Más patética todavía es la imagen que desprende el tripartito catalán, cuyo presidente, vicepresidente y otros miembros del gobierno vociferan mientras se hunden culpando a otros de la magnitud de la tormenta. Señalan con firmeza al que creen enemigo, y que siempre está afuera, en otros barcos. El enemigo son los demás, parecen pensar. Por no mirar, ni siquiera comprueban sus bodegas, en las que el agua está penetrando a chorro. La culpa es de los otros, y eso les exime de hacer nada. El presidente Montilla busca el paraguas del dinero, y asiente ante las pretensiones de quienes lo tienen. Como él no se ve capaz de marcar un rumbo distinto -quiéralo o no, es parte de una flota, y no puede alejarse demasiado de la formación- le pide al almirante que lo haga, reprochándole además que no atienda sus peticiones. Bajo la bandera de su nación enarbola la neoliberal, aunque otrora, cuando grumete, izara una roja. Capitán impertérrito, deja hundir la proa en las olas y comprueba impávido cómo el mar barre la cubierta.
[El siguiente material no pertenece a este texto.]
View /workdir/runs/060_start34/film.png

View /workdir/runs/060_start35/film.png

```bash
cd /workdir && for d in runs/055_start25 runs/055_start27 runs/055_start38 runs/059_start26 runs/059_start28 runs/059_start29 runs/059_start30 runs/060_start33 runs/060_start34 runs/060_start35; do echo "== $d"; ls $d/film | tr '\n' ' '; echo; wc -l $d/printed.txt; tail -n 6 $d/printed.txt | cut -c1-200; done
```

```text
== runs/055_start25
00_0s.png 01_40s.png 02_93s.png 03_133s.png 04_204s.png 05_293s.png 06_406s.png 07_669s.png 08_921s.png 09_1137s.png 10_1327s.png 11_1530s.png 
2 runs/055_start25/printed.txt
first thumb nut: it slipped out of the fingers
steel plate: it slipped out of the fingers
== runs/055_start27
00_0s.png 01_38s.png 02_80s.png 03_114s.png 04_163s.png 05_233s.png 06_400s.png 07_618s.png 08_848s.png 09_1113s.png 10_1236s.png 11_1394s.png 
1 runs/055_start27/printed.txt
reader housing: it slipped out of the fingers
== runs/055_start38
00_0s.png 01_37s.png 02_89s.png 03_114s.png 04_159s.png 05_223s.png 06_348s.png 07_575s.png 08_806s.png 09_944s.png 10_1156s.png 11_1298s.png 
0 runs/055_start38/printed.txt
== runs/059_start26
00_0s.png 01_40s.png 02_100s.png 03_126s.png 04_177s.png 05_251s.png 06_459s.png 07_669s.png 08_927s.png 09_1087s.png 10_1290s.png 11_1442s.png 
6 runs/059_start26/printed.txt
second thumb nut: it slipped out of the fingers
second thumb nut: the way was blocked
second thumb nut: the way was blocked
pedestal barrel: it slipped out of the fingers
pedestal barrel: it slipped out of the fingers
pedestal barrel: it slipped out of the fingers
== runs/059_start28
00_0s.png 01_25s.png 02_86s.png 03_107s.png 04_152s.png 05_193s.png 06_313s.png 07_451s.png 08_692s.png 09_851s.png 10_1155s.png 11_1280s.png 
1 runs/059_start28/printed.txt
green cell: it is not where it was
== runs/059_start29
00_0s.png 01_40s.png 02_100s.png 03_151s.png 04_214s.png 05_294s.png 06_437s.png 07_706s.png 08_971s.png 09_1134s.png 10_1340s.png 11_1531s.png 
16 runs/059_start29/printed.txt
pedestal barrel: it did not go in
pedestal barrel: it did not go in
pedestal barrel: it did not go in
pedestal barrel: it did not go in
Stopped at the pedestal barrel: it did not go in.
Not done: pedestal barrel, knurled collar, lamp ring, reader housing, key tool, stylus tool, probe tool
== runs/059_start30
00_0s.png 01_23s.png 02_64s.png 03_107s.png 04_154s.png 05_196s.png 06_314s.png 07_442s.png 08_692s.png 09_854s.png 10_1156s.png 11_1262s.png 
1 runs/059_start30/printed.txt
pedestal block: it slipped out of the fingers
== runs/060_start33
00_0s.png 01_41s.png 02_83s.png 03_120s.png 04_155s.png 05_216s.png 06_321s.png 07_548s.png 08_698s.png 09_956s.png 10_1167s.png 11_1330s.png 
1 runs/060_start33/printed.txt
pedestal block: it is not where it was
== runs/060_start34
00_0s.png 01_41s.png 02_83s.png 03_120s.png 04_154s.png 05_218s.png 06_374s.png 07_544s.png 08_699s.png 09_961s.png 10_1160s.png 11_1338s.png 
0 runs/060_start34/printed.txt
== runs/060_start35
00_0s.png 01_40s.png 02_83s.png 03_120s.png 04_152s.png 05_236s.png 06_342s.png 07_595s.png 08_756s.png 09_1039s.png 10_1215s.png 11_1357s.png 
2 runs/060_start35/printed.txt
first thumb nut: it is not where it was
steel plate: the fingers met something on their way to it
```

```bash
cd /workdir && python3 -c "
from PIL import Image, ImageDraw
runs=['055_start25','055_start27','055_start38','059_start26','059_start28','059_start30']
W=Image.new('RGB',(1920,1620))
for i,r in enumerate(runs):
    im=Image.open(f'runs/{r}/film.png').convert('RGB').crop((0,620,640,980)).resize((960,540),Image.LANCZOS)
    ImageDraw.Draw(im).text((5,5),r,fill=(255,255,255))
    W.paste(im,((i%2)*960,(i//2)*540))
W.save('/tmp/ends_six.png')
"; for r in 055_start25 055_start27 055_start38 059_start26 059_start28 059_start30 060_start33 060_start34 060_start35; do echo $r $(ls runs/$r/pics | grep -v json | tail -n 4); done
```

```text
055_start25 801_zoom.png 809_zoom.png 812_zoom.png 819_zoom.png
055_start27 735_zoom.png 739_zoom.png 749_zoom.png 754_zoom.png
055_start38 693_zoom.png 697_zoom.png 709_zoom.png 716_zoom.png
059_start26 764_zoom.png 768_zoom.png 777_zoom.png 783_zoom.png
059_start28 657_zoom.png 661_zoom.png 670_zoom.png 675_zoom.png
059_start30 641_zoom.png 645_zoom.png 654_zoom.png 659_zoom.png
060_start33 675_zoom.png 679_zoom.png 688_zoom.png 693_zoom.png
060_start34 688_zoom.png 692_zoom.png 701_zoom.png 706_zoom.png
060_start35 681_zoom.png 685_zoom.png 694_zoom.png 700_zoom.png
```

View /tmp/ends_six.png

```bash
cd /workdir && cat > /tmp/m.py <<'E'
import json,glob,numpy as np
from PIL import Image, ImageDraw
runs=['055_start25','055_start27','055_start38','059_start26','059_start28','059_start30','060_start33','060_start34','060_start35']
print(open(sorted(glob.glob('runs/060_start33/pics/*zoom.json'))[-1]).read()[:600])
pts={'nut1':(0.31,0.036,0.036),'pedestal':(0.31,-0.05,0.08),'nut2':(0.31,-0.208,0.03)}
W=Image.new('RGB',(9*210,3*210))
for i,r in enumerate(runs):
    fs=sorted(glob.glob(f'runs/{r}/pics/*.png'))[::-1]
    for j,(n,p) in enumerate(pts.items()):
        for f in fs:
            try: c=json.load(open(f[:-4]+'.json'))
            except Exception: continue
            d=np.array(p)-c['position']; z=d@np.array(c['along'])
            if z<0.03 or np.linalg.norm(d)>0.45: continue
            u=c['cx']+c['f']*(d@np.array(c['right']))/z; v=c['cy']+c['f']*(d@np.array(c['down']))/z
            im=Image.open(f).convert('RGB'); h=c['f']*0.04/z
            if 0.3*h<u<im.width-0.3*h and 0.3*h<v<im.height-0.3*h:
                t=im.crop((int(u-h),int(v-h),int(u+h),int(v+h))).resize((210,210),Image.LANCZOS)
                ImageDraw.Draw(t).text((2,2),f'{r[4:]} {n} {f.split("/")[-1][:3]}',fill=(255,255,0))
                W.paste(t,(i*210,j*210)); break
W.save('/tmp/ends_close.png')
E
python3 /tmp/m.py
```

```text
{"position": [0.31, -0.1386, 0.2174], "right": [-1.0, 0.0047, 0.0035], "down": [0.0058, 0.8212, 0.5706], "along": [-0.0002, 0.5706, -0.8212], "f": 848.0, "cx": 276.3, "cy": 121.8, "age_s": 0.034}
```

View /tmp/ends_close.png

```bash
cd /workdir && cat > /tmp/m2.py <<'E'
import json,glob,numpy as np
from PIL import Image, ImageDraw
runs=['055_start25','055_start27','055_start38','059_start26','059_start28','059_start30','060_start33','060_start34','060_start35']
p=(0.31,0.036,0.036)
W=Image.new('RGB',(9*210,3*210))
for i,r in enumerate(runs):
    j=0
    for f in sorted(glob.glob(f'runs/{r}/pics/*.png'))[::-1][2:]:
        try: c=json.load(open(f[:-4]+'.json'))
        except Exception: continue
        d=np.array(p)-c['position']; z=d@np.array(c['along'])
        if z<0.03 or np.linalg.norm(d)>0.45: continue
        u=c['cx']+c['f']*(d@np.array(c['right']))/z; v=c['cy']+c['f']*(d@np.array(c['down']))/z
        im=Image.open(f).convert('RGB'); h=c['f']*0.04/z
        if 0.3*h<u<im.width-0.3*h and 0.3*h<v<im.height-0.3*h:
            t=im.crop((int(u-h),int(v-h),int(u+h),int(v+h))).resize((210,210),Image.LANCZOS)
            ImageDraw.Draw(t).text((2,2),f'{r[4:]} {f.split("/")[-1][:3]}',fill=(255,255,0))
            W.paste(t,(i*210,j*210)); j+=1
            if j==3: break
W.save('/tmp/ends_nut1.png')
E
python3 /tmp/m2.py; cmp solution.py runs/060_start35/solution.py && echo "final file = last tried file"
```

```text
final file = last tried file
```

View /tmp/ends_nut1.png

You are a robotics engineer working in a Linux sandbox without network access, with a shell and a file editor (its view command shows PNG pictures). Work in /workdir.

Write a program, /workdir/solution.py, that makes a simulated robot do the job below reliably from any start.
A algún miembro de su gobierno tal vez le gustaría virar algo a babor, aunque sólo fuera un par de grados. Pero calla y resiste. Resistir es vencer, decía Cela. Olvida que no hay victoria bajo el agua. No son, eso es evidente, capitanes intrépidos. Ni disponen de tripulaciones aguerridas. Sus cartas de navegación no sirven. Las flotas amigas, extranjeras, se hallan lejos y sufren sus propias tempestades. Quizás por eso los capitanes han decidido atar sus muñecas a la rueda del timón y esperar pacientemente a que Neptuno aparezca y los conduzca, sobre sus caballos blancos, entre algas y corales, a las blancas arenas del olvido.